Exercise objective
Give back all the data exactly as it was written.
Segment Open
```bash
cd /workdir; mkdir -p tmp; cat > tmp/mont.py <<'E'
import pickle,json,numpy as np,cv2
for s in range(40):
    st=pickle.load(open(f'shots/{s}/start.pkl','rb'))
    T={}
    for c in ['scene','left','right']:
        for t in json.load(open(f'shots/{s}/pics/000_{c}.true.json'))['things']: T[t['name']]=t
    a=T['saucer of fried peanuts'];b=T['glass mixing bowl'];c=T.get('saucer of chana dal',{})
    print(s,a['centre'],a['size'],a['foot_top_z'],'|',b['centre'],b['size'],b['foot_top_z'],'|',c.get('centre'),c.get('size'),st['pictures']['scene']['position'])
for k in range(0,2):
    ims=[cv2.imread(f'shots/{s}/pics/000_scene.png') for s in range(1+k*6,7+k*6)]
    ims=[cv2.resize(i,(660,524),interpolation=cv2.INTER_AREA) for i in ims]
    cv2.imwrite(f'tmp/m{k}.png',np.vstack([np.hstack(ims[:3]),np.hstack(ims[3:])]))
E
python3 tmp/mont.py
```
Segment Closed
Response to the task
```bash
cd /workdir; mkdir -p tmp; cat > tmp/mont.py <<'E'
import pickle,json,numpy as np,cv2
for s in range(40):
    st=pickle.load(open(f'shots/{s}/start.pkl','rb'))
    T={}
    for c in ['scene','left','right']:
        for t in json.load(open(f'shots/{s}/pics/000_{c}.true.json'))['things']: T[t['name']]=t
    a=T['saucer of fried peanuts'];b=T['glass mixing bowl'];c=T.get('saucer of chana dal',{})
    print(s,a['centre'],a['size'],a['foot_top_z'],'|',b['centre'],b['size'],b['foot_top_z'],'|',c.get('centre'),c.get('size'),st['pictures']['scene']['position'])
for k in range(0,2):
    ims=[cv2.imread(f'shots/{s}/pics/000_scene.png') for s in range(1+k*6,7+k*6)]
    ims=[cv2.resize(i,(660,524),interpolation=cv2.INTER_AREA) for i in ims]
    cv2.imwrite(f'tmp/m{k}.png',np.vstack([np.hstack(ims[:3]),np.hstack(ims[3:])]))
E
python3 tmp/mont.py
```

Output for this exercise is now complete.